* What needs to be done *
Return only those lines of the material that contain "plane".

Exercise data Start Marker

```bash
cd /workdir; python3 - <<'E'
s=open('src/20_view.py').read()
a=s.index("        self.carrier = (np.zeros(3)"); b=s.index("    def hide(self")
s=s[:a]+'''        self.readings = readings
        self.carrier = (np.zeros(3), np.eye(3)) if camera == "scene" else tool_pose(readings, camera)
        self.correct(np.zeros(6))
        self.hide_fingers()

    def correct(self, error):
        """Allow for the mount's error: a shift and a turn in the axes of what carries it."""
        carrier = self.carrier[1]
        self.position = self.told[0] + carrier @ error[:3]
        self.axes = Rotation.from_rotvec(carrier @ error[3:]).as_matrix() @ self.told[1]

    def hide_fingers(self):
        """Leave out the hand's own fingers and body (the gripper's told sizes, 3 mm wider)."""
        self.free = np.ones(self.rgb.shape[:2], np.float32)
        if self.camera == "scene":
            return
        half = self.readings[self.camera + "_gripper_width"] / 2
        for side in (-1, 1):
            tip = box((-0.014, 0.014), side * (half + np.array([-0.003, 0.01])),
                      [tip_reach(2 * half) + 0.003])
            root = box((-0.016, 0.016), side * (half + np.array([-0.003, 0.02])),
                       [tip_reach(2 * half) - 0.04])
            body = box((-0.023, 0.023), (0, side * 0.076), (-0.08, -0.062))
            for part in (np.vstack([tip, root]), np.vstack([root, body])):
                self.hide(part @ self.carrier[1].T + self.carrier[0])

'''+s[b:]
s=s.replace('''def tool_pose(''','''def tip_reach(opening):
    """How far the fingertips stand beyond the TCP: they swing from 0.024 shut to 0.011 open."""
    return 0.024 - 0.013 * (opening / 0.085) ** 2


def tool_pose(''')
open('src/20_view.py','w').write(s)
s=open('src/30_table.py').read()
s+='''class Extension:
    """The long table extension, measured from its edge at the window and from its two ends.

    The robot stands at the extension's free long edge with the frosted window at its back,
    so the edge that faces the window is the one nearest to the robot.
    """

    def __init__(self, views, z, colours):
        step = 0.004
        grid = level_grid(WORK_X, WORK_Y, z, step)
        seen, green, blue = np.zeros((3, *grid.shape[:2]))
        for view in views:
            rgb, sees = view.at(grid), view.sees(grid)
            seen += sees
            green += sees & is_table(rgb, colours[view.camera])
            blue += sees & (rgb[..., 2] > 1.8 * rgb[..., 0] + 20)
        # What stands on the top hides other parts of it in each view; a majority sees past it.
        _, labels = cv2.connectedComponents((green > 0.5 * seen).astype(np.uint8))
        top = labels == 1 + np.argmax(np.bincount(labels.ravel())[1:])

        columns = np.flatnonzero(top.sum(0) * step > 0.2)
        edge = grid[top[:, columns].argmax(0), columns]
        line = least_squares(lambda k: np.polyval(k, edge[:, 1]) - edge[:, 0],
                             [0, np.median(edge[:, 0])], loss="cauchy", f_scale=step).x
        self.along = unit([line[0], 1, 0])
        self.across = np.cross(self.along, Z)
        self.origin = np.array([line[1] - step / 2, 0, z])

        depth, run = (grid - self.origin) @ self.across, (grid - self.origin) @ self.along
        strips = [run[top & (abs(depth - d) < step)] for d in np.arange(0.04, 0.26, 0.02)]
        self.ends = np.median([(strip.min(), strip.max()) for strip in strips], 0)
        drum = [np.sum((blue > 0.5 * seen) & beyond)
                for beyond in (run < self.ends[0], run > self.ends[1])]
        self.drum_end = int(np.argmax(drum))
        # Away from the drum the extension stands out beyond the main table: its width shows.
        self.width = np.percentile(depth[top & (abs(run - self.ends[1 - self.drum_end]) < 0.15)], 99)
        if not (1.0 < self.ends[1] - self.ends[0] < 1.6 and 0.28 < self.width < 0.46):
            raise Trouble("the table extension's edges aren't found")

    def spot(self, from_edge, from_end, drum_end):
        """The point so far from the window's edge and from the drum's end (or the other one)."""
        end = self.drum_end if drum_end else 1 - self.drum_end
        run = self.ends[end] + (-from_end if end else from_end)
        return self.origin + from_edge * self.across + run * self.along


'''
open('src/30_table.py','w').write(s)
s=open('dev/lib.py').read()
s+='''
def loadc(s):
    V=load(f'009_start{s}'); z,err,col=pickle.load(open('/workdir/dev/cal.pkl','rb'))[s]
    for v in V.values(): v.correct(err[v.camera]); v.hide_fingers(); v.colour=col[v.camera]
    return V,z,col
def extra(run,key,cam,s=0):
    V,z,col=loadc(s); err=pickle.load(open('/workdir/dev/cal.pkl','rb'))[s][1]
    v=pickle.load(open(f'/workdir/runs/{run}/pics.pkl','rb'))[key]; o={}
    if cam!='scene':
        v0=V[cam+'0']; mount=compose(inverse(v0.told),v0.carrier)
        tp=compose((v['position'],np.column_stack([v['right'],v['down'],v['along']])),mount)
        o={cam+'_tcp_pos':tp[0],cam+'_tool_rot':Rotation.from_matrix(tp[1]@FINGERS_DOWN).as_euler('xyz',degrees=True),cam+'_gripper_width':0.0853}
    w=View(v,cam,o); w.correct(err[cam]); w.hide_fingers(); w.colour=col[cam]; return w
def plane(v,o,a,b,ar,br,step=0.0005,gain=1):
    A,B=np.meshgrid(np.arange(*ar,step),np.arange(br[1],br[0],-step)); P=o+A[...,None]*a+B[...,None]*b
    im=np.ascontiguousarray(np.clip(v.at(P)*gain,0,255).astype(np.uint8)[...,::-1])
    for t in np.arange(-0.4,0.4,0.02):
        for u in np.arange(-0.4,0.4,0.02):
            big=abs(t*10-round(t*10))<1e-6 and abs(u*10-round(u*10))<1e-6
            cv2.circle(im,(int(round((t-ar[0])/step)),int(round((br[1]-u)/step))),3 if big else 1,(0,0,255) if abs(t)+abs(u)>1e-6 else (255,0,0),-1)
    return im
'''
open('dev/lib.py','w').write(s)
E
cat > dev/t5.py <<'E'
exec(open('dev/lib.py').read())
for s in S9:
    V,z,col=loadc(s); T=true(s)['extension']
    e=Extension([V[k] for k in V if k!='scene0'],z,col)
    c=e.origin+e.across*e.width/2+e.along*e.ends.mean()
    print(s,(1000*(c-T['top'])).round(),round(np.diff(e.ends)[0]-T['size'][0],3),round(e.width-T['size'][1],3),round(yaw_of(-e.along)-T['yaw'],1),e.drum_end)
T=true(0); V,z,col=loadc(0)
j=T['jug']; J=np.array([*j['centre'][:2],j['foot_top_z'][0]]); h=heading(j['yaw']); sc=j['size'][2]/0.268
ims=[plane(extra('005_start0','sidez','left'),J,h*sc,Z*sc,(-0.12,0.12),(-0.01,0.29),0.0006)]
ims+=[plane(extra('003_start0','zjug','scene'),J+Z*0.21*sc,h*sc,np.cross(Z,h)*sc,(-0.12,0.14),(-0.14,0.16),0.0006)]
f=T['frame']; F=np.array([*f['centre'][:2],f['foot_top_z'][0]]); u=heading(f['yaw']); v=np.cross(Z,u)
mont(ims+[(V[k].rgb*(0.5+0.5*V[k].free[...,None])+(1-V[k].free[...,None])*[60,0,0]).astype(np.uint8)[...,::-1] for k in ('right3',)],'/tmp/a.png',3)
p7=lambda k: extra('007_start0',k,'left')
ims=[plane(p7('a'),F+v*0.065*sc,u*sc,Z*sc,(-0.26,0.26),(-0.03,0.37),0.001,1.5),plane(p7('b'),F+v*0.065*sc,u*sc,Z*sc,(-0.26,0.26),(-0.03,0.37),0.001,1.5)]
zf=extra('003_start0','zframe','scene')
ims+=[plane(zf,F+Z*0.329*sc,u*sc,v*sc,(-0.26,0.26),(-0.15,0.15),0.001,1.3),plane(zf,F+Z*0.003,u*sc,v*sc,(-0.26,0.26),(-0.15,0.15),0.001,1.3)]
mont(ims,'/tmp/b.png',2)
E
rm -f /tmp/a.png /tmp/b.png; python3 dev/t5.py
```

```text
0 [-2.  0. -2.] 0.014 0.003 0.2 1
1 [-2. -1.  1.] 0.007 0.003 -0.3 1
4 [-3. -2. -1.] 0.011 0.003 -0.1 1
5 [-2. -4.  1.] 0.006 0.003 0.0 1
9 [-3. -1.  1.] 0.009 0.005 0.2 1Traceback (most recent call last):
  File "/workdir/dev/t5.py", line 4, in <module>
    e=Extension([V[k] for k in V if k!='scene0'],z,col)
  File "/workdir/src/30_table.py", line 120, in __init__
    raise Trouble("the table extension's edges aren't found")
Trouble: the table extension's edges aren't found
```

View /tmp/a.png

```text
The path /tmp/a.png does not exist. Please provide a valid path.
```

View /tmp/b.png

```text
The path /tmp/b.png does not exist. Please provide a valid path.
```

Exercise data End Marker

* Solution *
def plane(v,o,a,b,ar,br,step=0.0005,gain=1):
ims=[plane(extra('005_start0','sidez','left'),J,h*sc,Z*sc,(-0.12,0.12),(-0.01,0.29),0.0006)]
ims+=[plane(extra('003_start0','zjug','scene'),J+Z*0.21*sc,h*sc,np.cross(Z,h)*sc,(-0.12,0.14),(-0.14,0.16),0.0006)]
ims=[plane(p7('a'),F+v*0.065*sc,u*sc,Z*sc,(-0.26,0.26),(-0.03,0.37),0.001,1.5),plane(p7('b'),F+v*0.065*sc,u*sc,Z*sc,(-0.26,0.26),(-0.03,0.37),0.001,1.5)]
ims+=[plane(zf,F+Z*0.329*sc,u*sc,v*sc,(-0.26,0.26),(-0.15,0.15),0.001,1.3),plane(zf,F+Z*0.003,u*sc,v*sc,(-0.26,0.26),(-0.15,0.15),0.001,1.3)]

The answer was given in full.